Banks’ deposit with the Central Bank of Nigeria through the standing deposit facility dropped by 68 per cent in the first nine months of the year as a result of pressure to meet the 60 per cent Loan-to-Deposit Ratio deadline of September 2019.
Specifically, it was learnt that banks’ deposit with the apex bank dropped to N9.7tn from N30.4tn that was reported in first nine months of 2018, indicating a decline of 68 per cent.
The apex bank has just increased the LDR to 65 per cent from initial 60 per cent after deducting a total of N499.2bn from the accounts of 12 banks under its supervision due to their failure to meet the September 30, 2019 deadline stipulated for them to maintain 60 per cent LDR.

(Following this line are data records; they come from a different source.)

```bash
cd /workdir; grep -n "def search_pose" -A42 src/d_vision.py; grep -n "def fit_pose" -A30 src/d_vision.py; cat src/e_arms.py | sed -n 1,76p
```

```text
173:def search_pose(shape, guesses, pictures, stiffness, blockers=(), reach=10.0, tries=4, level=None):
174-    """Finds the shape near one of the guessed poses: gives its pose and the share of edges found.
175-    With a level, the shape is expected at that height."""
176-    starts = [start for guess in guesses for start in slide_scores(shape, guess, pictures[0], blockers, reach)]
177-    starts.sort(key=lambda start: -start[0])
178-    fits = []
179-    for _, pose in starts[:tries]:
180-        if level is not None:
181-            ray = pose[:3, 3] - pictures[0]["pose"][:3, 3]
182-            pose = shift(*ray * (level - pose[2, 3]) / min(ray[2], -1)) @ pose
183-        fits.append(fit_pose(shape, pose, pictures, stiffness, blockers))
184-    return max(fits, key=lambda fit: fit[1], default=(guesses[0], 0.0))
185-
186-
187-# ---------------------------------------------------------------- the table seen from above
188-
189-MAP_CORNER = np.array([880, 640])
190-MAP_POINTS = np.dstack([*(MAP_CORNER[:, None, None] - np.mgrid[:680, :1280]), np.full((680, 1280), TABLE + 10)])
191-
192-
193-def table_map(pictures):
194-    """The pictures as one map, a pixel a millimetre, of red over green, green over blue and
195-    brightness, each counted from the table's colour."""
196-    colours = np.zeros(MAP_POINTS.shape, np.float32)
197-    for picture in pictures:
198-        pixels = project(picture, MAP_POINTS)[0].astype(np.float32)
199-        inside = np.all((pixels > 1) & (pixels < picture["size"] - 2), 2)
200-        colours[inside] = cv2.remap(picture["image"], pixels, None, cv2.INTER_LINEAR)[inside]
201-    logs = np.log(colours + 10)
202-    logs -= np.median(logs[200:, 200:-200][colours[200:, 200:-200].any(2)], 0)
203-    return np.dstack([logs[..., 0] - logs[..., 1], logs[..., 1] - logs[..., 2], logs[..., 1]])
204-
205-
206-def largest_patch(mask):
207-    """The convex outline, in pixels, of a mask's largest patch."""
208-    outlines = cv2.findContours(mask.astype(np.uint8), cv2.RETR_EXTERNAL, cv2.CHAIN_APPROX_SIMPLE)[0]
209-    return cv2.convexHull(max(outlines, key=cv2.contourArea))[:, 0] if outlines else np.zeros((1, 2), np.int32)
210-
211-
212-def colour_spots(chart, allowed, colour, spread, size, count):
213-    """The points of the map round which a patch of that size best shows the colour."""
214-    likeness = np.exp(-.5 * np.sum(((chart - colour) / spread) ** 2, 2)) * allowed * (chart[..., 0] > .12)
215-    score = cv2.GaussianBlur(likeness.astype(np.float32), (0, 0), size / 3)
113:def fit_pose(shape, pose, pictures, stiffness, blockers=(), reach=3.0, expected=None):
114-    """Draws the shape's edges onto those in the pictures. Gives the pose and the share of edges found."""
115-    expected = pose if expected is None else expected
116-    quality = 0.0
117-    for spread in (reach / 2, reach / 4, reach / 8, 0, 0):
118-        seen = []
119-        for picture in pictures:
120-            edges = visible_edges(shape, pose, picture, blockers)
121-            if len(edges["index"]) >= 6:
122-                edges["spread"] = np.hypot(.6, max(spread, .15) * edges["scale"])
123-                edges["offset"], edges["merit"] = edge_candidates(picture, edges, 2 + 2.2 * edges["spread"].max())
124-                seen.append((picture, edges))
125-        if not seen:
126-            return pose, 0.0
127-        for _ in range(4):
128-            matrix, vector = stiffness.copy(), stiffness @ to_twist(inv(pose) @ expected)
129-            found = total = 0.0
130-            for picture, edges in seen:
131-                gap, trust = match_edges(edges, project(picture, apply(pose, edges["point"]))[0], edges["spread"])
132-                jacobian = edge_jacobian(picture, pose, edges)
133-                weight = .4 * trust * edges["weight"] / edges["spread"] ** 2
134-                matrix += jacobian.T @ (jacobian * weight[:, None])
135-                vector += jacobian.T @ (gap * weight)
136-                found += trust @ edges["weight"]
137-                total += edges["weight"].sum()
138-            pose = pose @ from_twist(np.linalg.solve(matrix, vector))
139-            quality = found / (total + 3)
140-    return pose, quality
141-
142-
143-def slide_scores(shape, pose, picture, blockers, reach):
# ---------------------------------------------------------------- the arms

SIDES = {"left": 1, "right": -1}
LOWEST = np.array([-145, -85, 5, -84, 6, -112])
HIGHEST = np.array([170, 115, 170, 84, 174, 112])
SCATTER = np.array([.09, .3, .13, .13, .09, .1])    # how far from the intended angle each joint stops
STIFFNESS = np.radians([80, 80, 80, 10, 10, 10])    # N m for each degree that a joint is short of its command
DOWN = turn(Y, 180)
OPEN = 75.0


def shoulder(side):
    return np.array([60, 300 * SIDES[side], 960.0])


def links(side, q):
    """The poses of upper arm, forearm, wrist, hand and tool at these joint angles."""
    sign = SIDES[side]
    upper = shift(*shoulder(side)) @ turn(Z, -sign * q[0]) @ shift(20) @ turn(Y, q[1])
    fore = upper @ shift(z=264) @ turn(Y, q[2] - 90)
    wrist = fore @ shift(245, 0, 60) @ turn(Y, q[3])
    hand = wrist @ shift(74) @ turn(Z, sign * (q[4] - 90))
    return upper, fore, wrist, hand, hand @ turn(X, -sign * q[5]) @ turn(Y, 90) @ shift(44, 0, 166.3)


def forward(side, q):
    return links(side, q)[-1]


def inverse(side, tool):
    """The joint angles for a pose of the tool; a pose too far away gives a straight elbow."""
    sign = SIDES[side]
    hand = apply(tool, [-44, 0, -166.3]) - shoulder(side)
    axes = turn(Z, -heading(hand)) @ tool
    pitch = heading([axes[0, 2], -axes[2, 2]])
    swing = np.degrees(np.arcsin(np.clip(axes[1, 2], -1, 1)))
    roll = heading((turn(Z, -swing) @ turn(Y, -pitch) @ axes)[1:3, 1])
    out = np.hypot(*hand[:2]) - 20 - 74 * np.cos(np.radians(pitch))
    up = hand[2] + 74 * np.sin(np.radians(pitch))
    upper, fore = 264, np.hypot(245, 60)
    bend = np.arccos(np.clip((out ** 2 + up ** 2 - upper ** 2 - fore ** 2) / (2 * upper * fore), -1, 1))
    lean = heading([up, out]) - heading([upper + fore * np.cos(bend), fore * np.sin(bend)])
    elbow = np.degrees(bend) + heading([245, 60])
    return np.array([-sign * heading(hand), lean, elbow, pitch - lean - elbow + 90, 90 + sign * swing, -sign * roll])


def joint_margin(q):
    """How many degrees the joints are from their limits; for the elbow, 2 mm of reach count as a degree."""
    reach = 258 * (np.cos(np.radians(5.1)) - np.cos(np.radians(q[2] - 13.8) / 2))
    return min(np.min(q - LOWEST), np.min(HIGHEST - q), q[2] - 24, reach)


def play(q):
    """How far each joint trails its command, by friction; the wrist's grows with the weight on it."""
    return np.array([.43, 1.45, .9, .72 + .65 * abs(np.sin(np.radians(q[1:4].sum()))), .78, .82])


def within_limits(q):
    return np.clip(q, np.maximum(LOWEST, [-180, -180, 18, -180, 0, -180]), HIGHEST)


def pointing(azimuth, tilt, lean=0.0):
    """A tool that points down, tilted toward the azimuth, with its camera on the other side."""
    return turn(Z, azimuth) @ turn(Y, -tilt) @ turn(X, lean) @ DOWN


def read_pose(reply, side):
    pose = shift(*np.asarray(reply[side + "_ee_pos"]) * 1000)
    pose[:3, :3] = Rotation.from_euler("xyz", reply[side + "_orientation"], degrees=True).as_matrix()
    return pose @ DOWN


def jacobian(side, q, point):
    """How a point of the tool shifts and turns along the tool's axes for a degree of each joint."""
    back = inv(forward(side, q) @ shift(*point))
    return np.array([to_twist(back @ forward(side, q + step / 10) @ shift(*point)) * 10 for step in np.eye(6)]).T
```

Analysts said all Tier-II and weak Tier-I banks increased deposit with the CBN following the decline in Monetary Policy Rate in a move to boost liquidity to drive daily business activities. The Monetary Policy Committee on March 26, 2019 voted to reduce the MPR to 13.5 per cent from 14 per cent.
Our correspondent gathered that the CBN’s policy of July 11 forced weak banks to reduce deposit and concentrate on growing the LDR.
According to him, banks were keen in lending to real sector so as to meet the 60 per cent LDR by September 30, 2019.
He said, “Banks were aware of the CBN plans to introduce 60 per cent LDR policy this year. As a result of that, they needed the money to lend to the real sector and meet the benchmark. Before now, banks were facing Cash Reserve Ratio of 22.5 per cent. If you combine the CRR and 60 per cent LDR, there is no way the SDL of the CBN will not reduce.”
Ojo said banks not depositing with the CBN would amount to more lending to the real sector and growth in the nation’s economy.
He said, “There will be more funds going into agriculture, manufacturing, the Small and Medium Enterprises, oil and gas, among others. This is expected to drive growth in the real sector.”
He noted banks had to comply with the CBN’s directive and lend to the real sector, indicating improved lending in the banking sector.
He maintained that the day-to-day deposit on the SDF of the CBN was expected to drop as banks were lending to the real sector.
But analysts at CardinalStone Research explained that “the recent revision of the SDF guidelines is unlikely to drive material credit creation in isolation.
“We, therefore, believe that the apex bank is likely to introduce additional policies to complement the recently issued regulatory measures.”
They said the new measure was also not likely to drive real sector lending, given that banks were still able to redirect excess cash to money market instruments at the secondary market.